But into the second part, the high priest went alone once a year, speaking of the Holy of Holies. And it says, And not without blood, which he offered for himself, and for the people's sins committed in ignorance. If you want to take notes and if you want to know where we are going, you might just want to simply jot this down because this will be the title of each of the three messages that I'm going to bring you. It is simply this. We come to understand that we do not appear before our God, not without blood. And we're going to come to understand why. Now, I'm going to be framing our journey through the Scriptures with guiding material from a book. It's entitled, The Practice of God's Presence. And it was written by a gentleman named Andrew Murray, who lived in South Africa over 100 years ago. Our journey will entail, over the next three messages, this. Today, we're going to examine several accounts from the Old Testament that will set the parameters for everything else that we will be moving towards. Next time, in two weeks from now, we're going to be discussing Jesus Christ's thoughts about blood. And whose blood was he talking about? Finally, the third message, we're going to be talking about what the apostles said about blood, their experiences, and what God reveals from above through a book that maybe you've never thought about dealing with blood and dealing with the preciousness of the Lamb, but will take us right up to today. We begin our trail of blood back to the very beginning, to Adam and Eve in the garden. Join me, if you would, to Genesis 3. In Genesis 3, and let's pick up the thought in verse 6. So when the woman saw that the tree was good for food, that it was pleasant to the eyes, and a tree desirable to make one wise, she took of its fruit, and she ate. And she also gave to her husband with her, and he ate. And then the eyes of both of them were opened, and they knew that they were naked. And they sewed the fig leaves together and made themselves coverings. Here we find sin enters humanity.

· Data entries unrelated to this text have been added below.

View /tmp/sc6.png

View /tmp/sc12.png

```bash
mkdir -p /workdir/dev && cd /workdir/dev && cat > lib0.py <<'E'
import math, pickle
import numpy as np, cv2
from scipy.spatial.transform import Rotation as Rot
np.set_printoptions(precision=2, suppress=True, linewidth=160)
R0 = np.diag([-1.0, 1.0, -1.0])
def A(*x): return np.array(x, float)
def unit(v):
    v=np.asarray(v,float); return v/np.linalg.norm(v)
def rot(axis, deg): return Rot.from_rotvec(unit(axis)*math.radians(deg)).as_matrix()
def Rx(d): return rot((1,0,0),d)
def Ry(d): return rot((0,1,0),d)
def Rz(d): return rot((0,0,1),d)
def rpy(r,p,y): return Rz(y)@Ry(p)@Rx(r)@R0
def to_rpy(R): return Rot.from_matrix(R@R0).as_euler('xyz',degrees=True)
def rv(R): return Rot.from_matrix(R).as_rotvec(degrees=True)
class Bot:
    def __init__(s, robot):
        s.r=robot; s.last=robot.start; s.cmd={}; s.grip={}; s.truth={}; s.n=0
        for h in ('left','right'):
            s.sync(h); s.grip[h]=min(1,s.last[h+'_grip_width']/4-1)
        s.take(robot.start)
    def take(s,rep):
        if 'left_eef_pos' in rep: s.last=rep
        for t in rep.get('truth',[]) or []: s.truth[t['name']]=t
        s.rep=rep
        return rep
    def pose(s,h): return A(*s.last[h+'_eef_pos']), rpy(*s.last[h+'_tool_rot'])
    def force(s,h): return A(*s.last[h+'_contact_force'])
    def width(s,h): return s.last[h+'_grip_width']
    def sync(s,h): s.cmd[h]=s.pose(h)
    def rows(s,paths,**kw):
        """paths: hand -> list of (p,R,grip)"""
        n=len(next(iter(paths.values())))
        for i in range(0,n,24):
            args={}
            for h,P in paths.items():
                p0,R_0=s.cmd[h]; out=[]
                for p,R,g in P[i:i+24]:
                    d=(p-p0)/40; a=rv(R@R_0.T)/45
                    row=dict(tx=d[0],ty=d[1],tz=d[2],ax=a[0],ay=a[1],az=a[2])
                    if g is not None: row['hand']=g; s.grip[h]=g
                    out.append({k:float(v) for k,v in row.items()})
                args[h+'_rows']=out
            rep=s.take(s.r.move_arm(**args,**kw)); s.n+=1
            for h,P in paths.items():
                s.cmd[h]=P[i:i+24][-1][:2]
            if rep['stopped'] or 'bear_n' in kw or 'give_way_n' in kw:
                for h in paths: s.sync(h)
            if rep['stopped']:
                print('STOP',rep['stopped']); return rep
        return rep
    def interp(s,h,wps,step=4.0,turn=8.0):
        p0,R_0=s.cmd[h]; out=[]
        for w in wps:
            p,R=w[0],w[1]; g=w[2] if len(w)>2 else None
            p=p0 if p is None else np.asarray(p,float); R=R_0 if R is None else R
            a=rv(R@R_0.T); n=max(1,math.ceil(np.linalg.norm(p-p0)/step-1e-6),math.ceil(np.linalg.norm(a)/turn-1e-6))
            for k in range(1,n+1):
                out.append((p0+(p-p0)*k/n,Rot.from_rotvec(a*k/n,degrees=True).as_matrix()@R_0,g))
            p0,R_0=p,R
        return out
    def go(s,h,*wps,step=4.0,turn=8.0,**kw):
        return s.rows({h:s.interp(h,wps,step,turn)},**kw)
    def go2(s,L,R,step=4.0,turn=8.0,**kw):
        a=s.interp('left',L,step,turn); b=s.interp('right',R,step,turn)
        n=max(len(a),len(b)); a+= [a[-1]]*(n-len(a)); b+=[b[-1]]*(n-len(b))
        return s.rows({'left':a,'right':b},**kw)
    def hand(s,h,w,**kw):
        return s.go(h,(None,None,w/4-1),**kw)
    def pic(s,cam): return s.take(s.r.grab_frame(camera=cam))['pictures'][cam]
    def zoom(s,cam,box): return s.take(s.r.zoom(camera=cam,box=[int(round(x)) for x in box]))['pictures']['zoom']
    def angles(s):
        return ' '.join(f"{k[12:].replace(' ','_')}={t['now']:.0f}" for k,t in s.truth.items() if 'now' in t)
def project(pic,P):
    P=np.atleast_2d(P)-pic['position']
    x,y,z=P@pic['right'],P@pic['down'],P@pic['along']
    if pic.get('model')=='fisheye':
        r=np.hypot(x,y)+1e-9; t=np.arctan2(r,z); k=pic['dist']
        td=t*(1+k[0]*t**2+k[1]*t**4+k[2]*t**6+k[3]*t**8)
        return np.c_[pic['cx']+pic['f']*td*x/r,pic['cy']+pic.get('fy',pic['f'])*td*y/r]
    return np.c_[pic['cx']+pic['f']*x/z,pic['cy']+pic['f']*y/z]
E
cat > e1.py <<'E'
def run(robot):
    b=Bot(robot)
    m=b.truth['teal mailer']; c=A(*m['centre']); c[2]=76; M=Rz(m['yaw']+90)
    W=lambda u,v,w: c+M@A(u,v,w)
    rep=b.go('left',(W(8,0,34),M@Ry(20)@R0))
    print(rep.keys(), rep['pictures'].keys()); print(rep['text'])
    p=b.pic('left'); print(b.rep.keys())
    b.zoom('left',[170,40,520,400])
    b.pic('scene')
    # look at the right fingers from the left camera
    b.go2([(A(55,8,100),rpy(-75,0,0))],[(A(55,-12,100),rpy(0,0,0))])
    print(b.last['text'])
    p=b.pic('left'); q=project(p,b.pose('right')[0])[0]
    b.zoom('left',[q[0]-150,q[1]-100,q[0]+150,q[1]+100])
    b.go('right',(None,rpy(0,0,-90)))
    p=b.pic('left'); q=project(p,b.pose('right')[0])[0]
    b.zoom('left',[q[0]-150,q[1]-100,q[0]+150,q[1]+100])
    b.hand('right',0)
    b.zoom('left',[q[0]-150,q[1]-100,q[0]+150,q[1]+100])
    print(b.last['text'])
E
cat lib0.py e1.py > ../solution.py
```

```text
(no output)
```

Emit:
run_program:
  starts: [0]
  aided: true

And it's interesting that as they broke God's law, because God had said, of all the trees of the garden you may freely eat, but of the tree of good and evil you will not eat. They did not trust God's sufficiency. They thought that somehow God was unfair. God was leaving them out of the loop of opportunity, and thus they did take matters into their own hands, and they sinned. And notice what they did after they sinned. They sewed fig leaves together and made themselves coverings. You might say it was indeed the first cover-up ever mentioned in the Bible. What is fascinating, friends, while there's humor to this, Adam and Eve covered their nakedness. That which was clearly now before God, they covered their nakedness with vegetable matter. But it was a vain attempt, and they did it by the works of their hands. Through their works, they were in some form trying to atone for what they had done, as if it might simply go away, and that God would not notice that. Perhaps sin was not a big deal with God, as perhaps He had first made them think that it was.
Additionally, it's noteworthy that they were merely dealing with the externals, trying to cover up the outside of their actions, rather than dealing with the internals, rather than dealing with their heart. They were dealing with their outer self. They were moving beyond and outside their epidermis, their outer skin, rather than dealing with the heart, the motive, the issues of why they do, what they do, how they do. God made a dramatic statement in Genesis 3. I like to point it out to you. Genesis 3, verse 21. God's ways are not our ways. We know that Adam and Eve card themselves up with the proverbial fig leaves. But notice what God did. And also, for Adam and his wife, the Lord made tunics of skin, and He clothe them.
Now, why did He do that? Why was the vegetable matter? Why were the proverbial fig leaves not enough on the outside? God was making a dramatic statement, not only to them, but to you and me today, as New Covenant Christians.
And it is simply this. It is the echo of God's voice down through the ages that it is magnified in the book of Leviticus. I am holy, therefore you be holy. That's it. I am holy, therefore you be holy. Holiness has an impact.
But I am here today to remind you that sin also has an impact. God despises sin. God must separate Himself when people do not believe that He is holy, when they don't believe in His sufficiency, when they don't believe that He is the Shepherd in whom I shall not want. And then they take matters into their own hands. They are outside then of the realm of holiness. Join me if you would in Ezekiel 18. Let's pick up the thought in verse 4.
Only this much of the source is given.